6. Impact & Business Value

This New York City Taxi Trips Analysis project provides substantial business value to the NYC Taxi & Limousine Commission, directly addressing their need for data-driven operational insights:

  • Optimized Driver Deployment: By clearly identifying the busiest days of the week and peak times of the day, the commission can strategically deploy drivers, ensuring adequate taxi availability during high-demand periods and reducing idle time during off-peak hours.
  • Enhanced Revenue Forecasting: The analysis of total revenue by payment type and monthly revenue trends allows for more accurate financial projections and informs strategies to maximize revenue collection.
  • Improved Logistics and Routing: Knowledge of the most popular pickup and drop-off boroughs helps dispatchers understand traffic flow patterns, potentially optimizing routing strategies and minimizing deadhead miles for drivers.
  • Data-Driven Decision Making: The interactive dashboard empowers the Lead Dispatcher and other operational managers to quickly access historical data and answer critical planning questions without relying on manual analysis, fostering a more efficient and responsive dispatch system.
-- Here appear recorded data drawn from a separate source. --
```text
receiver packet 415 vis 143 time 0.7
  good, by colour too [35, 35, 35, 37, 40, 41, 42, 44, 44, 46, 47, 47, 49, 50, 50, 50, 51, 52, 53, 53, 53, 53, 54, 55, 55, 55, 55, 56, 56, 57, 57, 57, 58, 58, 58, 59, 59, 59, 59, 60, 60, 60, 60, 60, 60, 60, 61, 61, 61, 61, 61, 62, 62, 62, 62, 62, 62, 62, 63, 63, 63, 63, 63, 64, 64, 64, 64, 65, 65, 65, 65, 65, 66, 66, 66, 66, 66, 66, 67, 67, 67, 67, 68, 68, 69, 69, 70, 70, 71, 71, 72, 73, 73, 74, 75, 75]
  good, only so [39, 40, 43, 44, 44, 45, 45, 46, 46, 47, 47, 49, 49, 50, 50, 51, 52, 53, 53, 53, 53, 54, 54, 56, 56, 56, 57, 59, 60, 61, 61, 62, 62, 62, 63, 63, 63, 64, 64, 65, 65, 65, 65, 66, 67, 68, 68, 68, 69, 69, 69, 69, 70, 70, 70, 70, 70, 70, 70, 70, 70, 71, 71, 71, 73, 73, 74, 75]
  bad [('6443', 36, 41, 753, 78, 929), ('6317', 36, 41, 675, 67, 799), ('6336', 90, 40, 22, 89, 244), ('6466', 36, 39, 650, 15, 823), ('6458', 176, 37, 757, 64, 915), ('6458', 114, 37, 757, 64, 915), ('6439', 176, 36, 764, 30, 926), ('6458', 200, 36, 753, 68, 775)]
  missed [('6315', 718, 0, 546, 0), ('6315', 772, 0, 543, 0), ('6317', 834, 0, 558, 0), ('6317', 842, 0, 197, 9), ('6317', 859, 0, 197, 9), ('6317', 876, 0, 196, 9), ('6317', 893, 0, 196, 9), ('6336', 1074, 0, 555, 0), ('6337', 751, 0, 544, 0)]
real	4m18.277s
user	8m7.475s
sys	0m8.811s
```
The initial role-playing helped ensure the dashboard directly addressed the "client's" core needs.
  • Quality Data Foundation: The extensive data cleaning and transformation process ensures that all insights are built upon reliable and accurate data, instilling confidence in the derived conclusions and subsequent operational adjustments.
  • Demonstrated Big Data Handling: Successfully handling and deriving insights from a **28-million-row dataset** during an internship with Quantum Analytics showcases practical skills in managing large data volumes, a crucial capability in modern data analytics roles.
  • Customer Service Potential: While not directly shown, understanding busiest times and locations can indirectly contribute to better customer service by ensuring faster pickups and more efficient trips during high-demand periods.
  • Strategic Planning: The ability to analyze data year-over-year and month-over-month provides valuable context for long-term strategic planning, identifying growth opportunities, and anticipating future challenges.

7. Conclusion

This NYC Taxi Project successfully transformed a massive, raw dataset into a powerful analytical tool. As an intern at Quantum Analytics, navigating the challenges of a 28-million-row dataset significantly enhanced my skills in robust data wrangling, performance optimization for large datasets, and advanced Power BI development. The immersive role-playing aspect of this project was not only enjoyable but also instrumental in shaping a highly relevant and impactful solution. By meticulously cleaning the data and developing an intuitive Power BI dashboard, I was able to meet Marie Jones's specific requirements, providing crucial insights into trip volumes, revenue trends, and operational patterns. The dashboard empowers the NYC Taxi & Limousine Commission with the ability to make data-driven decisions for weekly planning and logistics, ultimately leading to more efficient driver deployment, optimized service delivery, and improved profitability for NYC Green Taxis. This project underscores the significant impact that robust data analysis and visualization can have on real-world operational challenges.